Climbing Mt. Ambition: Brooke Raboutou

(Last Updated On: March 3, 2016)

It is easy to underestimate what children are capable of when given the right encouragement. A short while ago, a friend turned me on to a video about a rock climber named Brooke Raboutou. The video is one of a series about prodigies produced by @radical.media and aired on the THNKR channel on YouTube. At the time of production, she was 11 years old and had broken a number of age records for climbs with the highest difficulty ratings—climbs that only a minute fraction of adult climbers have tackled.

@radical.media - Prodigies: Brooke Raboutou (2013) (1)

@radical.media – Prodigies: Brooke Raboutou (2013) (1)

I was at first tempted to produce a somewhat perfunctory post about this remarkable girl, but as it happens, I know a little about rock-climbing. My mother’s second husband was an avid climber and turned her on to the sport and I have accompanied them on a few simple climbs. Climbing is often misunderstood by outsiders who assume that it is simply a matter of strength and endurance. In fact, the most important attributes are balance, flexibility and a degree of creativity. Strength and endurance complement these skills to produce the best climbers in the world. The remarkable swiveling moves Brooke makes is hard to convey in a photo still and the video needs to be seen to get a sense of it. One of her climbing coaches says she has almost baby-like flexibility. Indeed, after learning of this story, Ray Harris at The Novel Activist—doing research on child prodigies for one of his novels—decided he had better beef up his heroine’s superpowers!

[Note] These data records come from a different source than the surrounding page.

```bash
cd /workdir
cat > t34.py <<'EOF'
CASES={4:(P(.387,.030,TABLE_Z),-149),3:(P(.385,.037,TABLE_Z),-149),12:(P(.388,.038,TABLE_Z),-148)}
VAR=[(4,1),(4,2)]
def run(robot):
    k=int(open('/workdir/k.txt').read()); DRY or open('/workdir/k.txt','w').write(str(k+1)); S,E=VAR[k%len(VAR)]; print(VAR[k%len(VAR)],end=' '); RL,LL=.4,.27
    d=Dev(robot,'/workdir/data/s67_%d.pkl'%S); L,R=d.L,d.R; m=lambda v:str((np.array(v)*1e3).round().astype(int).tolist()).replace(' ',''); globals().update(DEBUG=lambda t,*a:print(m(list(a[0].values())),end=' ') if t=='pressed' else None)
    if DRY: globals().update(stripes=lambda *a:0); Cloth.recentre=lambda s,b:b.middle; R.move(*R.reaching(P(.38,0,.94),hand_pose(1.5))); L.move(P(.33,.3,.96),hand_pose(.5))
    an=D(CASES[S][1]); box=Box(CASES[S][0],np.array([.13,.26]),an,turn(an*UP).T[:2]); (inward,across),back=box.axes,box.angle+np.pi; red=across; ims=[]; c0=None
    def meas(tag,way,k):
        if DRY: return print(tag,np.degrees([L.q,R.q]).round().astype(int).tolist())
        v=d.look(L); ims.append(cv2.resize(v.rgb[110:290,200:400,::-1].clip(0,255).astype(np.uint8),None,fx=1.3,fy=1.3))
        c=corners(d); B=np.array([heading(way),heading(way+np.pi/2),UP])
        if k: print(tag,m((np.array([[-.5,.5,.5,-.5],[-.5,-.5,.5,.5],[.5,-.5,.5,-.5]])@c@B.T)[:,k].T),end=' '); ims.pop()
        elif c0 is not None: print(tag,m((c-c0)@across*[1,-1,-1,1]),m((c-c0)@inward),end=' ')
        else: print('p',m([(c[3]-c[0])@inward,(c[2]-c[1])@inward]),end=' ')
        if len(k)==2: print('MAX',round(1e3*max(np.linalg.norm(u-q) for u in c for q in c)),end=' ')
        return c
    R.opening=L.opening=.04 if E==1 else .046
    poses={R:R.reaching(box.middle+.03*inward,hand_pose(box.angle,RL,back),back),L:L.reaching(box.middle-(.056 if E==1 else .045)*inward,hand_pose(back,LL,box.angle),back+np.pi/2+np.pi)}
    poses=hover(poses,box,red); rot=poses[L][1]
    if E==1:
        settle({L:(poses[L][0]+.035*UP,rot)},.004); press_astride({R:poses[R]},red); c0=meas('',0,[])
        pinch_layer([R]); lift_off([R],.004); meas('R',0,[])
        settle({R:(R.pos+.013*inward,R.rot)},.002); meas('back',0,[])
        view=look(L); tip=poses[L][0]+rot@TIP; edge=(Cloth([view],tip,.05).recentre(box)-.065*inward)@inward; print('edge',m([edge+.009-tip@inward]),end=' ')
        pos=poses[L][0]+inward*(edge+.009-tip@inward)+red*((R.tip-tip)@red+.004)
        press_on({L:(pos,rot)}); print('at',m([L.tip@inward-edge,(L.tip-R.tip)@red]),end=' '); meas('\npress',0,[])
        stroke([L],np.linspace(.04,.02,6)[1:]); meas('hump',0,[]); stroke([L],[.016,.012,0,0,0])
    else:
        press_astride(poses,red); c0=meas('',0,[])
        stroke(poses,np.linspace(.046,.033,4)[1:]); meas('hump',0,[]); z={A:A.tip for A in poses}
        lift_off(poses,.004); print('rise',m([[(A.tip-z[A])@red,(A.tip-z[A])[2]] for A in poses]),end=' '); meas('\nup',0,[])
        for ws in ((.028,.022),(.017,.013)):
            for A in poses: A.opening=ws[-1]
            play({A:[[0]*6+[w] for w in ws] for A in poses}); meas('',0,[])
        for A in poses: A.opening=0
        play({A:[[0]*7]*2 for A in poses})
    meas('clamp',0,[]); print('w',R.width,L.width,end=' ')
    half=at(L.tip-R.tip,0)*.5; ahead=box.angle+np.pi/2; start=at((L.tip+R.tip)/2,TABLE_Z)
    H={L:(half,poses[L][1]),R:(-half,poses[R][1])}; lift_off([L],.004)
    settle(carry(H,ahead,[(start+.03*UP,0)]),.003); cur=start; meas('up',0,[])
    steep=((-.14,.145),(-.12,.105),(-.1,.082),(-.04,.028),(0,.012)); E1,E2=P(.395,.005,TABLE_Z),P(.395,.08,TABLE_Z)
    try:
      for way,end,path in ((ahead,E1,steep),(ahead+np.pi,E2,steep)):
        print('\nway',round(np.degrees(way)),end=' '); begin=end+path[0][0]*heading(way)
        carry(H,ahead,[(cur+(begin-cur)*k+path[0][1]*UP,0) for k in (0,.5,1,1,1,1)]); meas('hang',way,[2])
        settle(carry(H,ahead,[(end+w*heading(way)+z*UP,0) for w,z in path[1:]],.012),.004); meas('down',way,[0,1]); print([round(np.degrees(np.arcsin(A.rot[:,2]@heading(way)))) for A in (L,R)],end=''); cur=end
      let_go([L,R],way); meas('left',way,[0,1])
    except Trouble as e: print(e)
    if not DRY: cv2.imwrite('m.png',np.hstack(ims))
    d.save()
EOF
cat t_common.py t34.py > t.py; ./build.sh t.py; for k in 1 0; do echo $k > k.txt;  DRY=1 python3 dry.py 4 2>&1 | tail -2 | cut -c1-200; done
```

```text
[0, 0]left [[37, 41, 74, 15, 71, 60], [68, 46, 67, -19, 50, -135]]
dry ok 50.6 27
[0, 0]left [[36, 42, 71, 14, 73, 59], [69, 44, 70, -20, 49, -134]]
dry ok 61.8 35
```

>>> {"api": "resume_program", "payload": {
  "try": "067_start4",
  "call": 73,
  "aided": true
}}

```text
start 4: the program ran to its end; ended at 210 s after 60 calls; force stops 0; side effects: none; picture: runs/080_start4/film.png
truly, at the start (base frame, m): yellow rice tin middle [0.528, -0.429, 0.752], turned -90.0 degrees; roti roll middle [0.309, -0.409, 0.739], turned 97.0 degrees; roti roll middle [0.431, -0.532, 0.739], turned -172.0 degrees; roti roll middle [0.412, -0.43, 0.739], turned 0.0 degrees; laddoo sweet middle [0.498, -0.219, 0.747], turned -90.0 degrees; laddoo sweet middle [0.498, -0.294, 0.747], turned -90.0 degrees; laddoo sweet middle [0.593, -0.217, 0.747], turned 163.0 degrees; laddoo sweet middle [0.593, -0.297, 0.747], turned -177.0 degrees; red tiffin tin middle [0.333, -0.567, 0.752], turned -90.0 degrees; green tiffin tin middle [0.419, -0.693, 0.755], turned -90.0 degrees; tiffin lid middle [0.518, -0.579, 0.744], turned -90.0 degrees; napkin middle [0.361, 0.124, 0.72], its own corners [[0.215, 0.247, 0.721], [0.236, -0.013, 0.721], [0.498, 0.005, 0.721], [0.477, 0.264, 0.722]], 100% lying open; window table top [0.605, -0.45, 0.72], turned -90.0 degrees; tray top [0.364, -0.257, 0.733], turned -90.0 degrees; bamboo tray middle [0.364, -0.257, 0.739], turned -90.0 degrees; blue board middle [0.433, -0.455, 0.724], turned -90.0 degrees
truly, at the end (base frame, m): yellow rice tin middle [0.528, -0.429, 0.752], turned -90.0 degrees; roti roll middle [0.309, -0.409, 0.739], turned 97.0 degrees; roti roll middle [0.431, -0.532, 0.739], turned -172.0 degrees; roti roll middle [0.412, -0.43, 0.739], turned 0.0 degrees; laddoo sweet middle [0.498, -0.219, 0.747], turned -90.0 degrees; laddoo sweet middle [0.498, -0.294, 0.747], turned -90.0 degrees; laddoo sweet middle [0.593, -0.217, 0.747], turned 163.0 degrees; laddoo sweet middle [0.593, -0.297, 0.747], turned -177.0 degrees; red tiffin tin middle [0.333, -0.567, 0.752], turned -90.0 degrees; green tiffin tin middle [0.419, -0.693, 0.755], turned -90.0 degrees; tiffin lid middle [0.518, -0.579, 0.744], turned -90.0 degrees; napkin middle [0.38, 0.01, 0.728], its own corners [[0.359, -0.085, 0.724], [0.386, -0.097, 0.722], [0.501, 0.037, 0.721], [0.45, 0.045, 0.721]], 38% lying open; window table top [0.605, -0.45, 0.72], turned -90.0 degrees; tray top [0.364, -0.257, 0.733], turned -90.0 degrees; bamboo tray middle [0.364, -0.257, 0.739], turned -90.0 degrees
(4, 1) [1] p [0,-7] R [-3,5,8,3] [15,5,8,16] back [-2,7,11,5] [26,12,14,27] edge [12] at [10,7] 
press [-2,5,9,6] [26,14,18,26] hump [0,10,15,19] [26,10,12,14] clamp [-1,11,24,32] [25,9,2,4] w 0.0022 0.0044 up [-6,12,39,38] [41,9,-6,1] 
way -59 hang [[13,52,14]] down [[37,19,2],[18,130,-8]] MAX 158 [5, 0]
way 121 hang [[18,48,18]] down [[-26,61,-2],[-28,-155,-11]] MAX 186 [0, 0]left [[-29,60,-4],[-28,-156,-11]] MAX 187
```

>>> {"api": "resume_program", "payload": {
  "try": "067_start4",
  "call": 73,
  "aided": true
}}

@radical.media - Prodigies: Brooke Raboutou (2013) (2)

@radical.media – Prodigies: Brooke Raboutou (2013) (2)

A climbing wall is like an ordinary household appliance in the Raboutou home and theirs was built by Brooke’s father, Didier Raboutou—an exceptional climber in his own right. There is also a practice ledge for maintaining finger strength, a prerequisite trait for handling “hanging” climbs. In the shots above and below, we see Brooke exercising with her mother and coach, Robyn Erbesfield.

@radical.media - Prodigies: Brooke Raboutou (2013) (3)

@radical.media – Prodigies: Brooke Raboutou (2013) (3)

As with all prodigies, a bit of luck is involved. Talented children need to be given the right environment in which to express their talent. The Raboutou family has encouraged athleticism in their children from a very early age.

@radical.media - Prodigies: Brooke Raboutou (2013) (4)

@radical.media – Prodigies: Brooke Raboutou (2013) (4)

@radical.media - Prodigies: Brooke Raboutou (2013) (5)

@radical.media – Prodigies: Brooke Raboutou (2013) (5)

Her mother points out that Brooke is quite driven in her ambitions and the family have never had to push her in this regard. Many a time, she could be found trying and retrying a climb until she was satisfied—even after dark. With great ambition, comes great disappointment and I was impressed by the inclusion of one scene where Brooke lost her grip and fell. You can hear her cry as the reality of her slip hit her. It was brave to include this for it shows us her humanity and is not just another showcase for her talents.

@radical.media - Prodigies: Brooke Raboutou (2013) (6)

@radical.media – Prodigies: Brooke Raboutou (2013) (6)

I don’t mean to be a killjoy, but I feel it important to point out some things about climbing that accounts for some of this virtuosity. As mentioned before, strength and endurance are important in the most challenging climbs, but for a climber, lean muscle tone is paramount. I am reminded of the movie Cliffhanger (1993) starring Sylvester Stallone. Anyone who knows this actor of Rocky fame knows he is quite muscle-bound. When training for the movie, his coach reported that he had the greatest difficulty doing what is considered the simplest maneuvers simply because he has the wrong physique to be a skilled climber. By the same token, a child with sufficient discipline actually has an easier time because of the lighter body. Once adequate finger strength is developed, the child climber has a huge advantage over adults with much more experience. Another fact of which most non-climbers are unaware is that the spacing of footholds and handholds are critical in the difficulty rating of a climb. For a shorter person, reaching the right combination of holds can be a radically different experience for someone with a different center of gravity. Therefore, it might be argued that the rating of some of these climbs is really inappropriate for Brooke (and other children). Instead, what I feel is most impressive about Brooke is not her ability to break records, but her tenacity in pursuing something challenging she really enjoys; she follows her bliss.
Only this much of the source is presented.